On September 25, Ice Cube requested that his X followers ask him questions on the platform. One user wanted to know if N.W.A. played a role in destroying “conscious rap” and promoting sex, violence and gangster behavior to young people.

Another person on X replied, “Crack and [heroin] flooded every economically challenged part of the country, but you want to blame music?” That comment led to someone else posting, “Unfortunately music did play a part with the crack being pumped into our Black and Latino neighborhoods.”

Ice Cube eventually saw the exchange taking place in his replies and decided to add his own response to the conversation. The founder of the Big3 basketball league quote-tweeted the @DocNice70 account and called their opinion nonsense.



“B#######,” Cube fired back. “Crack was in the neighborhoods a decade before Gangsta Rap. In the 70s, they called it freebase. So was [heroin], weed, Mollys, gangbanging, drive-bys, pimping and [hoeing], dropping out of school, young girls getting pregnant, cussing and the using the word N####. It was all here before N.W.A.”
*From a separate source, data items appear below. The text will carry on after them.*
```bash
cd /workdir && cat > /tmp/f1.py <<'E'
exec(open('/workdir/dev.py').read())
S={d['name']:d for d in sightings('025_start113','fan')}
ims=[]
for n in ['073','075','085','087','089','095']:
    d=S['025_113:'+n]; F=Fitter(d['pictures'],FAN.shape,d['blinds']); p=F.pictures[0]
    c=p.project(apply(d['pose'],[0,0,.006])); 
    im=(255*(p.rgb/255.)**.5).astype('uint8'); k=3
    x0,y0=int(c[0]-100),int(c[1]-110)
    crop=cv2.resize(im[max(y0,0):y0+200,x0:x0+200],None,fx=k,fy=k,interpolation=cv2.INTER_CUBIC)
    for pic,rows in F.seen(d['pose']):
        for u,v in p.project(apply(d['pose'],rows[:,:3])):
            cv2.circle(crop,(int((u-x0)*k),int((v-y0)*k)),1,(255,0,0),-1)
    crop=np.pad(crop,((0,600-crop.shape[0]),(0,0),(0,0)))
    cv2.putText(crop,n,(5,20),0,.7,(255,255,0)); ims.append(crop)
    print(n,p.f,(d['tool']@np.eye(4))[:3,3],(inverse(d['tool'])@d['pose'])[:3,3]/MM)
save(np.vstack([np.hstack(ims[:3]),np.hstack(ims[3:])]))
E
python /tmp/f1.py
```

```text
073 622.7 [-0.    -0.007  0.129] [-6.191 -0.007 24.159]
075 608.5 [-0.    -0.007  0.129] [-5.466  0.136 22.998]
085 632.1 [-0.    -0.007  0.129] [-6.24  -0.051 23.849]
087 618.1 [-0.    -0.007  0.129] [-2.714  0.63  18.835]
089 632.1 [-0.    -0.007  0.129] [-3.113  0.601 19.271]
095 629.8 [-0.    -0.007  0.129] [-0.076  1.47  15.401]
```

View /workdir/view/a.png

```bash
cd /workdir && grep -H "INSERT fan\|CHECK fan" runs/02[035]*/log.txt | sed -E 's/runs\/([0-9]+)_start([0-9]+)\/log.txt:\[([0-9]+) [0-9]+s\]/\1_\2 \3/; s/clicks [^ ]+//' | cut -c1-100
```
The AmeriKKKa’s Most Wanted album creator continued to debate the topic. At one point, Cube pointed out crime-themed movies from the 1970s such as The Godfather and The Mack. He also pushed back on the idea that Gangsta Rap or Drill Rap influences violent actions.

“Violence was there before Drill Rap. If it was no Gangsta Rap or Drill Rap, the violence would still be there. We understand right from wrong at the very early age. Some grow up and choose violence. Been that way for centuries,” tweeted Ice Cube.

Additionally, the rapper/actor pointed out that Gangsta Rap “developed many new Black businesses in entertainment.” Cube then touched on how the Hip-Hop sub-genre created jobs for Black workers and provided global opportunities for many Black individuals.